Choose some springs for the advance mechanism that provide a sweep that starts about 1000 RPM and is at full advance about 3000 RPM. Check your initial, check your total. Subtract the two numbers, that's the sweep range. Check what RPM full advance happens. Who cares what the numbers are or should be dead nutz, they're nothing more than a reference. So instead of 12° initial he reads 14° instead of 32° total he reads 34° what's the big deal. Keep advancing it until ping is heard and then back it off 2° or so.

You can stick the tape on the balancer to get a sight of everything and verify the sweep range. But making sure the zero mark is absoulutely TDC isn't that critical for twisting a dizzy and finding the most power. Only unless you want to know EXACTLY what your initial and total is. How is that going to help, I guess it can give you a warm fuzzy. It isn't going to help find all the power the motor can make.

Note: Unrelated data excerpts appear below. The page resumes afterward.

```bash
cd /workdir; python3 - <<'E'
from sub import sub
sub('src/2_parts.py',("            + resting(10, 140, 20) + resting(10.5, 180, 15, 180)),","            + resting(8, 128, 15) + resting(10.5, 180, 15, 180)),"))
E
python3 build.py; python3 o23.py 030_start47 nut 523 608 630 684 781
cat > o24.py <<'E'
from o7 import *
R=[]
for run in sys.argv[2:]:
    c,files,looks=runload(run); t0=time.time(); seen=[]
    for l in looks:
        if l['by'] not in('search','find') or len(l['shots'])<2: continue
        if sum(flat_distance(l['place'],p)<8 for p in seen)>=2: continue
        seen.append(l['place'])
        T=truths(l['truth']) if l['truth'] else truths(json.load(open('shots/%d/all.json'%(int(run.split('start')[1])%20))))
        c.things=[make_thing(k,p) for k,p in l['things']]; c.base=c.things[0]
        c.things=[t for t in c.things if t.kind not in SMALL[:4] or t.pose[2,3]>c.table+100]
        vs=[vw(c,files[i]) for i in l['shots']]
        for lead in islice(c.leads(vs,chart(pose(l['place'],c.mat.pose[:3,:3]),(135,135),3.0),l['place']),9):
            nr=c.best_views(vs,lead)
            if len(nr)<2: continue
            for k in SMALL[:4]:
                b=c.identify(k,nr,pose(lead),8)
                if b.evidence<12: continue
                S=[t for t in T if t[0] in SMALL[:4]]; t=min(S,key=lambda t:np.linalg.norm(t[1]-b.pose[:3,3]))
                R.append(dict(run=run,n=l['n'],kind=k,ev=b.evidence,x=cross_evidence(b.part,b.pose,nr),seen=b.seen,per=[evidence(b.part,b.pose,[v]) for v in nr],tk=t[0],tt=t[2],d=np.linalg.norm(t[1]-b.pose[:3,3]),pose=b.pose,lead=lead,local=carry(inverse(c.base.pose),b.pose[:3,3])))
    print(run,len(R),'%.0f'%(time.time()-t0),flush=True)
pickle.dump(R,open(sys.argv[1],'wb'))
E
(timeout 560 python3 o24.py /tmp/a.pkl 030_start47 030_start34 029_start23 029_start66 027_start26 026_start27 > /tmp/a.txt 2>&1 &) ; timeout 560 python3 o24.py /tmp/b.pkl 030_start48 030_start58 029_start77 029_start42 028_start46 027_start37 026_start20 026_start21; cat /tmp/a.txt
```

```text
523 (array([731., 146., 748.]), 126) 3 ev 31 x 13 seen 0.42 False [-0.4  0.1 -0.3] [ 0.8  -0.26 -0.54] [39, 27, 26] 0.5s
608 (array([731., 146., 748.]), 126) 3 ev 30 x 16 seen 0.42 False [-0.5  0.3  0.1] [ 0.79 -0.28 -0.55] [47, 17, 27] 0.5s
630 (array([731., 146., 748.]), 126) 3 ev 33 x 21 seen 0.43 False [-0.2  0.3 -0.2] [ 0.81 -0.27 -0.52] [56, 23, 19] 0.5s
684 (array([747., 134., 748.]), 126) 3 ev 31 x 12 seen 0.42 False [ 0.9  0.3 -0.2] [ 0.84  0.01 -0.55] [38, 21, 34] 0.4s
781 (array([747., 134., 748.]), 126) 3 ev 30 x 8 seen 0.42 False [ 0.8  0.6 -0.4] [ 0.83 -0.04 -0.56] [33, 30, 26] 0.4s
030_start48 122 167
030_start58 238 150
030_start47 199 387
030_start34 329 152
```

Hell I'm going out now and re-write all my marks adding 7 to the numbers on the tape. Guess my motor won't run right then huh? Of course it will. So instead of 12° initial I read 19° instead of 32° total I read 39° what's the difference I still have a 20° sweep and it's still timed right for my combo. I guess the difference would be I would lose sleep knowing the numbers arent painted on dead nutz accurate. Instead of 0 being TDC it's 7° oh the horror of it all.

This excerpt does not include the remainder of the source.